The Patriot Post® · In Brief: Social Media Is Making You a Worse Person
Censorship on social media is clearly a bad idea. Americans ought to enjoy the rights of free expression, unencumbered by malcontents who disagree but have the power of censorship. However, social media itself is hardly free of bad effects. Cultural commentator Georgi Boorman argues that it’s actually been a net negative in some key ways.

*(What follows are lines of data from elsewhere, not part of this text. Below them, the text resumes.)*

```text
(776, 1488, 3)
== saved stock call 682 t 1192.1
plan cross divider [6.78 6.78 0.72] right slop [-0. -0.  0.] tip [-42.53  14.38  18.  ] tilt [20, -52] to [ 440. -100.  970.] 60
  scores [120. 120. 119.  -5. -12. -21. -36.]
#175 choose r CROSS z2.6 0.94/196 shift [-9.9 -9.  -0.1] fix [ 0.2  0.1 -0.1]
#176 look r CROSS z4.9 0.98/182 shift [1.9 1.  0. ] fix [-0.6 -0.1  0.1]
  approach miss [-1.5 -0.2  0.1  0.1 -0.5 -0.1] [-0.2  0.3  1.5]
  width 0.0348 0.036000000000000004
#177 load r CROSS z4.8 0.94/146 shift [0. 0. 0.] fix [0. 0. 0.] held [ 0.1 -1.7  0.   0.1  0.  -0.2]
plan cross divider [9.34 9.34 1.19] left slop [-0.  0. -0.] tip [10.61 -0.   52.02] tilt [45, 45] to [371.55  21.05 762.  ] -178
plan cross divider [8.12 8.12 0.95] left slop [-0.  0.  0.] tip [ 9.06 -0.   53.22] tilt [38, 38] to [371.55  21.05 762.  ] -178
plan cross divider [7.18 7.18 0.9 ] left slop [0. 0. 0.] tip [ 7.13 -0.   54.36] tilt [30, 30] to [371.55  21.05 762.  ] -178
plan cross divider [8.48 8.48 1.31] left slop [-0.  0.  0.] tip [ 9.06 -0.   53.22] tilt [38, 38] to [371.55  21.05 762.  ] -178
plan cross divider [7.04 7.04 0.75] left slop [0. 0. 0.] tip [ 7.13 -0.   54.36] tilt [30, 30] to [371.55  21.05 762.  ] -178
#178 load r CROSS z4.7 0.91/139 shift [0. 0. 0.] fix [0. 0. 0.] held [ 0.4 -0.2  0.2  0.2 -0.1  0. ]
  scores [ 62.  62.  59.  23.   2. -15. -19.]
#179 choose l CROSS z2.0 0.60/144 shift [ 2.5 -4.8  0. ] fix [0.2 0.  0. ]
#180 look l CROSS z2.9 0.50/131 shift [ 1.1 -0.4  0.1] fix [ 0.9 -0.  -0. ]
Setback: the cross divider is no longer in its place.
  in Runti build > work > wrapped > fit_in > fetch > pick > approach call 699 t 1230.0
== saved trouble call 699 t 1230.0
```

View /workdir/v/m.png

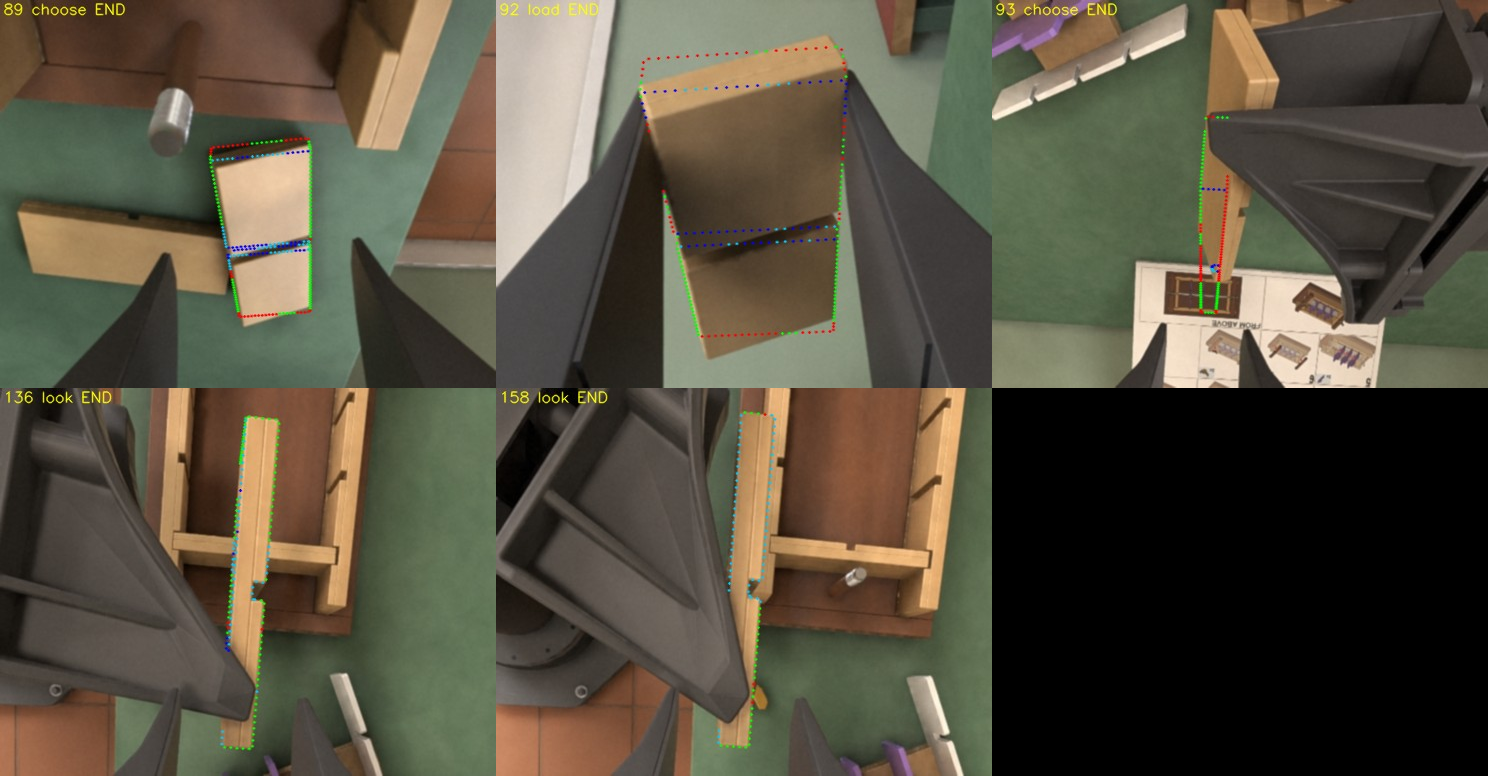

What happens on social media doesn’t stay there. After more than a decade of growth for platforms such as Twitter, Facebook, and Instagram, that much is undeniable. Social media has been sharply criticized for sucking attention away from the physical world and contributing to greater political polarization, but how it is changing our very selves — beyond compelling us to buy things, shortening our attention span, or causing our brains to offload the storage of literal memories to social media — receives far less attention. The so-called “crisis of character” acknowledged by pundits across the political spectrum overlaps greatly with the crisis of social media dependence. Social media use should be seen as a self-modification project, and one in which we become worse people.
Boorman covers the false sense of social connection, the destruction of self-regulation, and curating one’s persona to match the feedback of social media, which all are negative things with negative consequences. Among those consequences is the disastrous increase in gender confusion.
The reconstruction of the self via the online world is utterly dependent on this feedback. The most radical and infamous cases of this involve transgender ideology. As Scott Newgent, a biological woman who regrets transition, explained, “These kids go on social media and make accounts with their FTM, MTF or non-binary descriptions. And then tens of thousands of strangers cheer them on.”
Negative reactions can even serve to drive a feeling of victimization, further enforcing the idea that they are a persecuted minority just trying to “live their authentic selves.” Those who get enough affirmation from this vast pool of “pings” may begin the project of remaking themselves in real life. Twenty thousand people on social already believe in you, right? What’s a few friends and neighbors in real life compared to that? Your “friends” on social have your back. They know this is who you are. If you turn back now, what are you? A fraud? A loser with no followers? You will be lonely again, and lacking affirmation.
The transgender cult is hardly the only evidence of this, of course. Political tribalism can be as well.
Boorman asks a critical self-evaluation question:
When I look up from a long social session, am I more kind to my family? No. Am I more able to bear the frustrations of my young children’s fickleness? No. Am I calmer? Certainly not. And I don’t often gain any valuable knowledge in exchange for my time.
She concludes:
I’m not saying social media hasn’t driven any positive changes in the world. When my daughter was gravely ill in the hospital, empathetic Twitter followers (and many outside that) took up the call to prayer. Thousands prayed for Baby G, and God answered those prayers. Social is a powerful tool, but we can’t deny it’s corrupting us as individuals, and as a society. …
[Yet] who among us, after more than a decade with a universe of attention-exchange in our pockets, can say social media hasn’t changed us? And who can say it hasn’t changed us for the worse?